Question

A person sitting in the ground floor of a building

notices through the window, of height 1.5 m, a ball

dropped from the roof of the building crosses the

window in 0.1 s. What is the velocity of the ball

when it is at the topmost point of the window ?

(g = 10 m/s

2

)​

Answer 1

Answer:

....................

Answer 2

Given:

A person sitting in the ground floor of a building

notices through the window, of height 1.5 m, a ball

dropped from the roof of the building crosses the

window in 0.1 s.

To find:

Initial velocity at the top of the window.

Calculation:

Let the initial velocity at the top of the window be denoted as "u".

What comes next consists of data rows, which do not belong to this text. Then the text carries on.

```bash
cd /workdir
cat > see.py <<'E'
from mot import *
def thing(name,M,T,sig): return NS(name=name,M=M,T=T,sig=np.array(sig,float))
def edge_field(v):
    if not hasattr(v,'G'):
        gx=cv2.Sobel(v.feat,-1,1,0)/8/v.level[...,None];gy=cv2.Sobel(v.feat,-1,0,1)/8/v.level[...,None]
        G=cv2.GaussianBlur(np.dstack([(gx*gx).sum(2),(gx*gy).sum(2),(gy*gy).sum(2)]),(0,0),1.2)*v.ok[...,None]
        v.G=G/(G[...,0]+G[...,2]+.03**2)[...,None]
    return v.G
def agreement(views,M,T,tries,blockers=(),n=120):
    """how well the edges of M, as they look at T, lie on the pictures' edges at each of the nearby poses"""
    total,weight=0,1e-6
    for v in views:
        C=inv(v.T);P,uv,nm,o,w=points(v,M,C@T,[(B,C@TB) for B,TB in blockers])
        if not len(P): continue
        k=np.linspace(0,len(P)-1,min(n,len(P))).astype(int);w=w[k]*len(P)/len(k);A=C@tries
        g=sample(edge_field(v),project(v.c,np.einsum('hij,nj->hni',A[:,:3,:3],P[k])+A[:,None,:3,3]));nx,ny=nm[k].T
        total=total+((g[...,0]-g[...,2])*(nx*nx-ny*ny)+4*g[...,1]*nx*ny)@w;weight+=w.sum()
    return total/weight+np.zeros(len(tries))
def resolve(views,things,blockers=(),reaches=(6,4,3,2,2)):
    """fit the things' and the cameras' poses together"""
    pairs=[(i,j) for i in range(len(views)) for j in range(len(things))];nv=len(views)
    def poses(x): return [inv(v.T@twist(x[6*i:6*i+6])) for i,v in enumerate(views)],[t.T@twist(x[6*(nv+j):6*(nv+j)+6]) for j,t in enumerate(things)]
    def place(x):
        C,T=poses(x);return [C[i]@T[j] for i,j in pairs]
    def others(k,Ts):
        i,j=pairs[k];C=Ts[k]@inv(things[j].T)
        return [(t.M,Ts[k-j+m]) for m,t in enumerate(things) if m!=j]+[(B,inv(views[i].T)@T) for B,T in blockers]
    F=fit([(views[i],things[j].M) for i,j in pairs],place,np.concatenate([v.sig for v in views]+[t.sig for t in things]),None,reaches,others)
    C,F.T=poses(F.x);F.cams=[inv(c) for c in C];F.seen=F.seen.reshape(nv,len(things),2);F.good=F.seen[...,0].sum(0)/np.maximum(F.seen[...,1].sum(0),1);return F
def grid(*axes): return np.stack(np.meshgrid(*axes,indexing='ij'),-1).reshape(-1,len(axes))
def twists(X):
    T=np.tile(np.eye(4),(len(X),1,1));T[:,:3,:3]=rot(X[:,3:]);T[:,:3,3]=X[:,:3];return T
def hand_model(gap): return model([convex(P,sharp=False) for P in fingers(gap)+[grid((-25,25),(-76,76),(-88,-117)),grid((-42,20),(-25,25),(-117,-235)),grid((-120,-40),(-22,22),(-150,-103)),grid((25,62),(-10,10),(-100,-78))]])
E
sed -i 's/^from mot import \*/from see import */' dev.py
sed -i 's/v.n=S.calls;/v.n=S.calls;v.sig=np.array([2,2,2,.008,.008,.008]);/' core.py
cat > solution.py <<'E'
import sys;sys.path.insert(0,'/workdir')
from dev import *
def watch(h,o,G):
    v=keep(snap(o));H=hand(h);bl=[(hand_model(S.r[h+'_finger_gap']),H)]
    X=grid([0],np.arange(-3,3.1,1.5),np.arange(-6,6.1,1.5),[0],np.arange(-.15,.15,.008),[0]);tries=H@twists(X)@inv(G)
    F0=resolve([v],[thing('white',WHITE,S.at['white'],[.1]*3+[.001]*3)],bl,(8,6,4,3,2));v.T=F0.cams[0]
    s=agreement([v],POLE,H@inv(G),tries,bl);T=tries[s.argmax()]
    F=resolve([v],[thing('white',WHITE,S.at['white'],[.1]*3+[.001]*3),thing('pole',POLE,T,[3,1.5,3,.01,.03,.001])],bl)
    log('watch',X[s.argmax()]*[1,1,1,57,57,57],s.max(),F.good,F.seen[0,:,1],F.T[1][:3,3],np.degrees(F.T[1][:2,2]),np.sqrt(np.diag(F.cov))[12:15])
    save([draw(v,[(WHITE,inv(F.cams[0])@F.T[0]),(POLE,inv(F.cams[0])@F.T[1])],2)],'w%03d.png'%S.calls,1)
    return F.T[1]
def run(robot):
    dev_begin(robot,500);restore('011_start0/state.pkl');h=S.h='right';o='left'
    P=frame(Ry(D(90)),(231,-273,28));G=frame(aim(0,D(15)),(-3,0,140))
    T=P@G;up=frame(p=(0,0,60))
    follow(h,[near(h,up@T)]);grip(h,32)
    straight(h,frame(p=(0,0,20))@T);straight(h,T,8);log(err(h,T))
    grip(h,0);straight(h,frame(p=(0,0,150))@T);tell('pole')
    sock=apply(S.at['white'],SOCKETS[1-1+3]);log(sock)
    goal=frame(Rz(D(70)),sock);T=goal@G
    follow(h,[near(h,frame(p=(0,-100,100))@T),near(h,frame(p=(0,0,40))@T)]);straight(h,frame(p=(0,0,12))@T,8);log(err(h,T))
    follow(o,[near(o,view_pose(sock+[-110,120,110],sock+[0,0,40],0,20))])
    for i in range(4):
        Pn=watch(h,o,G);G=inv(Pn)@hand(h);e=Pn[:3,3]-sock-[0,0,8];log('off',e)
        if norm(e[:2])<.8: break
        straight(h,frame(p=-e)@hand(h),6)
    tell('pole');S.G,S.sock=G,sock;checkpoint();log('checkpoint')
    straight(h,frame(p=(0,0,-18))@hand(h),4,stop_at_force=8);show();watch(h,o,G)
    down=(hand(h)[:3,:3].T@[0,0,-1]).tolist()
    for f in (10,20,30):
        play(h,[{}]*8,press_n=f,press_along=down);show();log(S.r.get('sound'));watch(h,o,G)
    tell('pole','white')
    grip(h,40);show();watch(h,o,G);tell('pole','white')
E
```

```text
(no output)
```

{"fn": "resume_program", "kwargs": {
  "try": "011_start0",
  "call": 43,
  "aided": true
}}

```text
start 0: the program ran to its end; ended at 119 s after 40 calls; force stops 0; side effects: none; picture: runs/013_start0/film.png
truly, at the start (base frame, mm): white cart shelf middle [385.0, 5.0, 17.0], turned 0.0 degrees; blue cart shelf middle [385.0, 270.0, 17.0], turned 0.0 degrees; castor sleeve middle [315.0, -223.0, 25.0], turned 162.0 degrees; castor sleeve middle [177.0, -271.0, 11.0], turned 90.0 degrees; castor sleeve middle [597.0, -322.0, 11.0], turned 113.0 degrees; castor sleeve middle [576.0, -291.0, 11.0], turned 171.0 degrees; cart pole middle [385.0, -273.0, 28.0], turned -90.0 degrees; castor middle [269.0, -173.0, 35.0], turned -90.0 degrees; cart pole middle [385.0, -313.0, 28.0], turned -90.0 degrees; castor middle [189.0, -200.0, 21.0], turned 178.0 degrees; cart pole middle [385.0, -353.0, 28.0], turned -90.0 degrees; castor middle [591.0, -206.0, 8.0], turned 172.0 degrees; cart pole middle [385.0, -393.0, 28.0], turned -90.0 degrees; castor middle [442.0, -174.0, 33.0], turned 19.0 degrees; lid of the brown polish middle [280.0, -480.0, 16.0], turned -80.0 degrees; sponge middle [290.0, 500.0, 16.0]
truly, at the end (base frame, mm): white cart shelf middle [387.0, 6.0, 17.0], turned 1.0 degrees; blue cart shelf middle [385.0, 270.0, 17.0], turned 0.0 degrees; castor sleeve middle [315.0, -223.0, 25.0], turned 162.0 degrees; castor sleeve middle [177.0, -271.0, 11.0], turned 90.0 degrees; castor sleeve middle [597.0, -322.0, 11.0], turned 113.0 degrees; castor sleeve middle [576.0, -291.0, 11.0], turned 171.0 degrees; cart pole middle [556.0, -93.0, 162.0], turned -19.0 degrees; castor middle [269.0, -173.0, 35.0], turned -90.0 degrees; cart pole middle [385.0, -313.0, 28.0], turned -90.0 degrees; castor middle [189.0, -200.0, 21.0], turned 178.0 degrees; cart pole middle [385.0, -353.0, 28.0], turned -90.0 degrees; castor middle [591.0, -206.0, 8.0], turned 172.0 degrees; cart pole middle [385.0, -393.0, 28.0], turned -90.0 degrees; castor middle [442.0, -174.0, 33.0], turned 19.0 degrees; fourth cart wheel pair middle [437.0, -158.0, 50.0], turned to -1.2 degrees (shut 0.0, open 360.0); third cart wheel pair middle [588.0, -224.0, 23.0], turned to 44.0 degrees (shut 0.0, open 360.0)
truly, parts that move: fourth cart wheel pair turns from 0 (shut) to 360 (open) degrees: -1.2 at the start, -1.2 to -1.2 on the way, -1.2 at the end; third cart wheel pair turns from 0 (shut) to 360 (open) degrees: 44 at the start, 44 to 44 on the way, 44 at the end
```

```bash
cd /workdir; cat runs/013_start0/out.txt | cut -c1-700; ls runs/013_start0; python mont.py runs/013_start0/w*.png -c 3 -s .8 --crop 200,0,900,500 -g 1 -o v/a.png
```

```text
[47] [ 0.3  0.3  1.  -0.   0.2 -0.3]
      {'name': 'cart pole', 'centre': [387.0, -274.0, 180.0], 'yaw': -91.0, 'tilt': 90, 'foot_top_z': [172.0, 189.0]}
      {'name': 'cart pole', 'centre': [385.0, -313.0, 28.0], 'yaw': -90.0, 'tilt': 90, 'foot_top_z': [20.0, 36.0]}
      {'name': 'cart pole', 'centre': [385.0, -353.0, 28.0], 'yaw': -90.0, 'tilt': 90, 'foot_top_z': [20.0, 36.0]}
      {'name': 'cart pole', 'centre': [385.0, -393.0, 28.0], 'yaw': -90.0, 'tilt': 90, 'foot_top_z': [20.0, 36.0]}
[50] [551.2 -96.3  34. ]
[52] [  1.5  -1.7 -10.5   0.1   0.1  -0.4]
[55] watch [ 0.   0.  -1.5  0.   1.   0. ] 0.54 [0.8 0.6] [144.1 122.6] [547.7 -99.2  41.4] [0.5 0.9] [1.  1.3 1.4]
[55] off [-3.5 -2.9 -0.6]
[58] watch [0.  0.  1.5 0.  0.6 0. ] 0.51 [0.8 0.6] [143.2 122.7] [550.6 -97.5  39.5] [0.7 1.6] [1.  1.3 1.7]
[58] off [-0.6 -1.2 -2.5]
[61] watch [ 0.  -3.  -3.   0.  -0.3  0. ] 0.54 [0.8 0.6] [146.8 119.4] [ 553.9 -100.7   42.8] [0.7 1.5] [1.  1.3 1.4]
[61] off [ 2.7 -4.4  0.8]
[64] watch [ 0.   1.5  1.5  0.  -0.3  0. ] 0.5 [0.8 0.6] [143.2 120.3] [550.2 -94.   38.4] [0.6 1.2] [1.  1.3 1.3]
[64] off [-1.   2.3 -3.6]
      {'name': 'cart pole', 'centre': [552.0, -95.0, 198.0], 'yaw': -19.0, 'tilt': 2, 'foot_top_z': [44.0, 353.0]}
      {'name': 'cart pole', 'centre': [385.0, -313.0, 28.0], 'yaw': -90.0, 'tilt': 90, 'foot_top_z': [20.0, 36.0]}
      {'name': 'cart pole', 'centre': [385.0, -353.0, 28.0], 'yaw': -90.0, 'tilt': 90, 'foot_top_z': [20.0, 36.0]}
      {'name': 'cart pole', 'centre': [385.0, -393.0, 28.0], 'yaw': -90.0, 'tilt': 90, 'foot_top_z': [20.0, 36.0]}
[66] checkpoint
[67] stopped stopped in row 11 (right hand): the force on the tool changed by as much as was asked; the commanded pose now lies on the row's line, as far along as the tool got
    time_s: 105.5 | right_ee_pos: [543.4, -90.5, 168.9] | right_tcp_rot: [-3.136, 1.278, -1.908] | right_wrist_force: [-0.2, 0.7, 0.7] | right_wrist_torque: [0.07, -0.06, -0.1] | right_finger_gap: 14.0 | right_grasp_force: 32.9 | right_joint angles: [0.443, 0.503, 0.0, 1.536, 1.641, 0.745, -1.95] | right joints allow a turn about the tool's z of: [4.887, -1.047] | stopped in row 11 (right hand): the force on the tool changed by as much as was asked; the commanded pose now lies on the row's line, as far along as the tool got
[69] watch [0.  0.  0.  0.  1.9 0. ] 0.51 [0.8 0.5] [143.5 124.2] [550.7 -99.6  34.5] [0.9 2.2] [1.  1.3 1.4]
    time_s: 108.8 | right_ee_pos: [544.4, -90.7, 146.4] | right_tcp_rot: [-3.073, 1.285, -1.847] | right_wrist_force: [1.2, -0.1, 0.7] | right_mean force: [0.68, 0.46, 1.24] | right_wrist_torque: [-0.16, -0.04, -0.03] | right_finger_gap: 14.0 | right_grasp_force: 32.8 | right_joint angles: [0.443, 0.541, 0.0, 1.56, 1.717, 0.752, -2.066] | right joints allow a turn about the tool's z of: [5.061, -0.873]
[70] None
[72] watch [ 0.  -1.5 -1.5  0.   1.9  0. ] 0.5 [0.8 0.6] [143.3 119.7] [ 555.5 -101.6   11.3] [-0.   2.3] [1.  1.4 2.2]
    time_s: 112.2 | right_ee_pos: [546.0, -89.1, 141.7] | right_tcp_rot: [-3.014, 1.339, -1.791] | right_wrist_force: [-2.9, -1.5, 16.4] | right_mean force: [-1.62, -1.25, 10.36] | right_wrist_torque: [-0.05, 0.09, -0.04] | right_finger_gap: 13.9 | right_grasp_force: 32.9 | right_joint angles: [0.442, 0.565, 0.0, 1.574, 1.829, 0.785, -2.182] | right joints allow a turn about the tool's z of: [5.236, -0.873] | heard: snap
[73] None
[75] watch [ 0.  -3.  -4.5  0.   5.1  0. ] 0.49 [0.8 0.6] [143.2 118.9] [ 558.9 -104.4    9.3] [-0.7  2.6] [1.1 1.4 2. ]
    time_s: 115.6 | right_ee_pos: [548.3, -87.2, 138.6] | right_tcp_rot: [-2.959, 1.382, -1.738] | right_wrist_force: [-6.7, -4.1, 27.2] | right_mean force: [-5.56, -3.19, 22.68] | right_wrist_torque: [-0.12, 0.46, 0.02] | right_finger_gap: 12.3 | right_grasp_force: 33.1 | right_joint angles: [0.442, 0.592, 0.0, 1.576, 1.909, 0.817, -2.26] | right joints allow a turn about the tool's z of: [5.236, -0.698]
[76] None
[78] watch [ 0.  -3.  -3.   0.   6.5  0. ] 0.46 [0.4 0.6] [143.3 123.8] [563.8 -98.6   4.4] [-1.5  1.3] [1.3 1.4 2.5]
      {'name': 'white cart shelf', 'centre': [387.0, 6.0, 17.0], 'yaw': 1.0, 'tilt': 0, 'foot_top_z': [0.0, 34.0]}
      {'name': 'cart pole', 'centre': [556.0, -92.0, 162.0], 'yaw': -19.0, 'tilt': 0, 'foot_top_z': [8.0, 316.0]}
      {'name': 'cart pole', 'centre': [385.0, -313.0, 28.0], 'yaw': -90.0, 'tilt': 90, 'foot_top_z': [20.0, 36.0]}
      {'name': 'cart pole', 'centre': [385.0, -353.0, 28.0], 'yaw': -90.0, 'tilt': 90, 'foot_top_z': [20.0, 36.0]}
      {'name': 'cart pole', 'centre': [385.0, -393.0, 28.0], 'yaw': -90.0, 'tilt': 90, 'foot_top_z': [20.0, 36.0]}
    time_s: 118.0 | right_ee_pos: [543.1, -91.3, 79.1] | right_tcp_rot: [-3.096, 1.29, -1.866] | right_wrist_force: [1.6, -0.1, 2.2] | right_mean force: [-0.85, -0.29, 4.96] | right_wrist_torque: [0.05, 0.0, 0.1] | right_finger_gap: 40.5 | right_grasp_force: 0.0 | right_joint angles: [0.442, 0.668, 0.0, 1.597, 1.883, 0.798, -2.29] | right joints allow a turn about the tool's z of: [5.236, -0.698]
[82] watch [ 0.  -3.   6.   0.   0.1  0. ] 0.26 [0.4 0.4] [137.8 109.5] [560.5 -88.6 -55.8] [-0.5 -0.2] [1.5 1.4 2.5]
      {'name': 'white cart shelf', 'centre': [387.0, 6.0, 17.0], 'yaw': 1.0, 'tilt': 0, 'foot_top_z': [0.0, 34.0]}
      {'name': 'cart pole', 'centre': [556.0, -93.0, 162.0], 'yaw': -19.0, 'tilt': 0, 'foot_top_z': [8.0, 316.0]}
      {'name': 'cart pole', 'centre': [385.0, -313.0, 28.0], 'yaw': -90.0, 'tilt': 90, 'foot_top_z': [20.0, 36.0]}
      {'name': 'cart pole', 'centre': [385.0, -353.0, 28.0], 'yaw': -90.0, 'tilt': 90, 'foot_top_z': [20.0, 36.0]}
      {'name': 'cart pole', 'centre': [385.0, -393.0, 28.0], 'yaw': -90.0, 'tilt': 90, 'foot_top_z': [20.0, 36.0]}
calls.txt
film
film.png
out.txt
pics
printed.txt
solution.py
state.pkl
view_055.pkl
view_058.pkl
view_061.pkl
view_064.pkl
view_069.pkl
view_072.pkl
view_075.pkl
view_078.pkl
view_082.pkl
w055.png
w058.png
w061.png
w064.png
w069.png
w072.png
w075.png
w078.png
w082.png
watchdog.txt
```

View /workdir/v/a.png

Applying 2nd equation of kinematics:

$\therefore \: s = ut + \dfrac{1}{2} a {t}^{2}$

$= > \: s = ut + \dfrac{1}{2} g {t}^{2}$

$= > \: 1.5 = u(0.1) + \dfrac{1}{2} (10) {(0.1)}^{2}$

$= > \: 1.5 = u( {10}^{ - 1}) + \dfrac{1}{2} (10) ( {10}^{ - 2} )$

$= > \: 1.5 = u( {10}^{ - 1}) + \dfrac{1}{2}( {10}^{ - 1} )$

$= > \: 1.5 = u( {10}^{ - 1}) + 0.05$

$= > \: u( {10}^{ - 1}) = 1.5 - 0.05$

$= > \: u( {10}^{ - 1}) = 1.45$

$= > \: u = 1.45 \times 10$

$= > \: u = 14.5 \: m {s}^{ - 1}$

So, Velocity at top of window is 14.5 m/s.